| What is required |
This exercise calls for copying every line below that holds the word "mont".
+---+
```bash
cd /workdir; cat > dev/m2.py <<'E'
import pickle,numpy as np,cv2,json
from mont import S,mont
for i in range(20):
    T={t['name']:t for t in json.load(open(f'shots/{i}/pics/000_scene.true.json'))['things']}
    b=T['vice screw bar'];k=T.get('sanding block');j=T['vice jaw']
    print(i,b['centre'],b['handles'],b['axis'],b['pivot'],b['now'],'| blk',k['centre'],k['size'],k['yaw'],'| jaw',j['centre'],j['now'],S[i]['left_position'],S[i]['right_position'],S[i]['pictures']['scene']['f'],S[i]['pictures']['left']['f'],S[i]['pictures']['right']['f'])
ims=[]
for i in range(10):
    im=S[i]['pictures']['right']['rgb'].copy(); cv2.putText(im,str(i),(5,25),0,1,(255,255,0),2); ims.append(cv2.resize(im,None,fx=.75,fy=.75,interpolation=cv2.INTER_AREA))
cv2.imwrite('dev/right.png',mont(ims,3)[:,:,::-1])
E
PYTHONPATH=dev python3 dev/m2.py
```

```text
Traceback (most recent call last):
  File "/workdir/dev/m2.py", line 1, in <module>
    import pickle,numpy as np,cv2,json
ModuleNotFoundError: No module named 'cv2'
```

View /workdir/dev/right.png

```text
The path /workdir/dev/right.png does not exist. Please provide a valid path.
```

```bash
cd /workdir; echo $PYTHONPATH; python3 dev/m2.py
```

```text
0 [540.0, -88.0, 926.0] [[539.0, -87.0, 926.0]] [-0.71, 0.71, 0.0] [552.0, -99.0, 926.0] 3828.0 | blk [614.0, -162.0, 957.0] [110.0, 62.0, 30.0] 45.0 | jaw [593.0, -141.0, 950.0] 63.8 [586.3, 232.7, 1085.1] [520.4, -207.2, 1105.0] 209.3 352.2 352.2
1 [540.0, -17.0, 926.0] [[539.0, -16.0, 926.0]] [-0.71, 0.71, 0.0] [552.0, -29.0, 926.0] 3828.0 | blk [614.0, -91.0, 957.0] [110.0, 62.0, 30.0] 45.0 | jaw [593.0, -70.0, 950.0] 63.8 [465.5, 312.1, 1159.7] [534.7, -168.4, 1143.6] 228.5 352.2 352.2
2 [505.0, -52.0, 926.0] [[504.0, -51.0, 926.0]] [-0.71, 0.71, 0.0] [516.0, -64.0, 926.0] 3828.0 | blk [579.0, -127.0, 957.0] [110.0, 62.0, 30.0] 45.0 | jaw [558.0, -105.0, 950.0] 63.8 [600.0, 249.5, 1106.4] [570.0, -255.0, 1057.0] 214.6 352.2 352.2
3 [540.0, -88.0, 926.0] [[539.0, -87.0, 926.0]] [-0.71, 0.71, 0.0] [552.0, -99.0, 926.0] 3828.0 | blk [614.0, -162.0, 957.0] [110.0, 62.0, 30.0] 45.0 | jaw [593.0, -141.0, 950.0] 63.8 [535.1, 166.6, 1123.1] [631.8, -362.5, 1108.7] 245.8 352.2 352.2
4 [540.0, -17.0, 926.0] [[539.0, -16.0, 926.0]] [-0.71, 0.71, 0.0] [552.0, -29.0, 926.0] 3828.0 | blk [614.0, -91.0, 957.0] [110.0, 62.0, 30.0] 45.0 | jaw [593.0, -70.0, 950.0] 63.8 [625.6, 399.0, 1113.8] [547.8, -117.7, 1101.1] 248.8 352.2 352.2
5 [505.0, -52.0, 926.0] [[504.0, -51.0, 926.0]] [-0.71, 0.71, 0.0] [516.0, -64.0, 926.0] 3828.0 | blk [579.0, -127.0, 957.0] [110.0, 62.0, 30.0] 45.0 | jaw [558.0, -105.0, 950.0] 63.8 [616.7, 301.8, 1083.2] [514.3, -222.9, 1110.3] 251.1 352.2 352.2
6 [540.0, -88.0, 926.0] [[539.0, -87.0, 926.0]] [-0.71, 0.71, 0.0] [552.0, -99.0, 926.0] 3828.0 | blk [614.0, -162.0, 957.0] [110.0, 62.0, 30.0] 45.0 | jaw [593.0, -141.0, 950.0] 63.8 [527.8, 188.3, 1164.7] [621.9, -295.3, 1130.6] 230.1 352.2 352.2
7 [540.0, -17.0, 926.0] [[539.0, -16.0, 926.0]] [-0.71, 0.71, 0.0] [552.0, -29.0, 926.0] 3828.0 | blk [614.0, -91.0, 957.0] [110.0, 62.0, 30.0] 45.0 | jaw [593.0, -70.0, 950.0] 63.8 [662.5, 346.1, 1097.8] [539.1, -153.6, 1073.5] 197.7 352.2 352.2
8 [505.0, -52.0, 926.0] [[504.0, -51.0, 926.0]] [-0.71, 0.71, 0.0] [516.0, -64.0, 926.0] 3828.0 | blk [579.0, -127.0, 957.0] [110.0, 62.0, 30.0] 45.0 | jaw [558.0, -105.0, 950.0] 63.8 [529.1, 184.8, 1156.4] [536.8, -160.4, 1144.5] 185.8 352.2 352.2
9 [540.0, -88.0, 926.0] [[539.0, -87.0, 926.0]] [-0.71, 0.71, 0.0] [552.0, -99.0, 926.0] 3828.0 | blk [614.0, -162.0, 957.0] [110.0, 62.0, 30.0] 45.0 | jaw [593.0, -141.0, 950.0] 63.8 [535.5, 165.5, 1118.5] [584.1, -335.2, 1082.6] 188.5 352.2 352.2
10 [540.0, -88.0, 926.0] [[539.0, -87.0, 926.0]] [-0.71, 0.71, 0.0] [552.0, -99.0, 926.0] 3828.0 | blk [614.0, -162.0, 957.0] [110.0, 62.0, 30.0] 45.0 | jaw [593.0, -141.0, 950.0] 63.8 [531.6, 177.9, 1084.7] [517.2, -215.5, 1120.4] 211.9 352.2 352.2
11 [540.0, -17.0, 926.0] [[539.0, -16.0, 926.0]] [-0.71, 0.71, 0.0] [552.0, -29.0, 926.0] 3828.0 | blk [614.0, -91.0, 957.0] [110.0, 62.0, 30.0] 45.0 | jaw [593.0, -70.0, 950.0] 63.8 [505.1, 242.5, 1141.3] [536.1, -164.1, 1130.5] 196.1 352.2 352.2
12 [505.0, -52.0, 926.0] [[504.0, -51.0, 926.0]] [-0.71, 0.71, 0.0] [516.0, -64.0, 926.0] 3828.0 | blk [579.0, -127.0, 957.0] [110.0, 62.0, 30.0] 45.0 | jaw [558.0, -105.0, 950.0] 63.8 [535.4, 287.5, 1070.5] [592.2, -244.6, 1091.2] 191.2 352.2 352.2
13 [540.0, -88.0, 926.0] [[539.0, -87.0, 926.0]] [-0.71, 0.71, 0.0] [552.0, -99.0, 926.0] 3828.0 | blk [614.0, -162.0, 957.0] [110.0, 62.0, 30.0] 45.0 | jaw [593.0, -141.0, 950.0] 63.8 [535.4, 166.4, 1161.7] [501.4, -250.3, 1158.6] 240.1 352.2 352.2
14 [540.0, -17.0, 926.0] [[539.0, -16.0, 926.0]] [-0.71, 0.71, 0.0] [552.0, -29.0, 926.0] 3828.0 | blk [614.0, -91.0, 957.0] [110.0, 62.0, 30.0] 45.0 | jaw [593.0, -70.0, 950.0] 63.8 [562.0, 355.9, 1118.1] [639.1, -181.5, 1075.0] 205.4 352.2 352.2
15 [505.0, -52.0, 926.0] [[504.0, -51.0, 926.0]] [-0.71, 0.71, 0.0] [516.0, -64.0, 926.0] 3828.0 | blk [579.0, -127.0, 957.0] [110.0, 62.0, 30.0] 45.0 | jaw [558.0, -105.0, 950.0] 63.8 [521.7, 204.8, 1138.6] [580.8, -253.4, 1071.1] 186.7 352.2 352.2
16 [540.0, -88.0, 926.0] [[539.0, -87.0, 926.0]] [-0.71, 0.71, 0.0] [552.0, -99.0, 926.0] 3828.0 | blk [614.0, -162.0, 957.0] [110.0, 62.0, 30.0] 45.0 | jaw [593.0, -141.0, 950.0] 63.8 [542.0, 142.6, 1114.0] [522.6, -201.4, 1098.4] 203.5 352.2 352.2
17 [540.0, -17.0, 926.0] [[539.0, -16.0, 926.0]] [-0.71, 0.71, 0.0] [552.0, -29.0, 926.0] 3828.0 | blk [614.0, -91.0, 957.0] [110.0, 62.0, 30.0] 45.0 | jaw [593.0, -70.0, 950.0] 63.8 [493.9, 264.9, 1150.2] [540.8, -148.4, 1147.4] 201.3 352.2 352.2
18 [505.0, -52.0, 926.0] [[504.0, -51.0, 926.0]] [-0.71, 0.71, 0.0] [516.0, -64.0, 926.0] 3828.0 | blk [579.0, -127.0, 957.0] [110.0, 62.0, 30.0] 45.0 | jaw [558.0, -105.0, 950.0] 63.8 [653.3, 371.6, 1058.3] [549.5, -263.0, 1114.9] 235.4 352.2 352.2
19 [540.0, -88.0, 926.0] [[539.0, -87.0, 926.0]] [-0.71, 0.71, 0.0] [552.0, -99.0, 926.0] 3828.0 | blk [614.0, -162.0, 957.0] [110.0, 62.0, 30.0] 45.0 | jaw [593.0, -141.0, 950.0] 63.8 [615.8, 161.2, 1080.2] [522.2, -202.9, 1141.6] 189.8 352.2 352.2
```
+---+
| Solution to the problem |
from mont import S,mont
cv2.imwrite('dev/right.png',mont(ims,3)[:,:,::-1])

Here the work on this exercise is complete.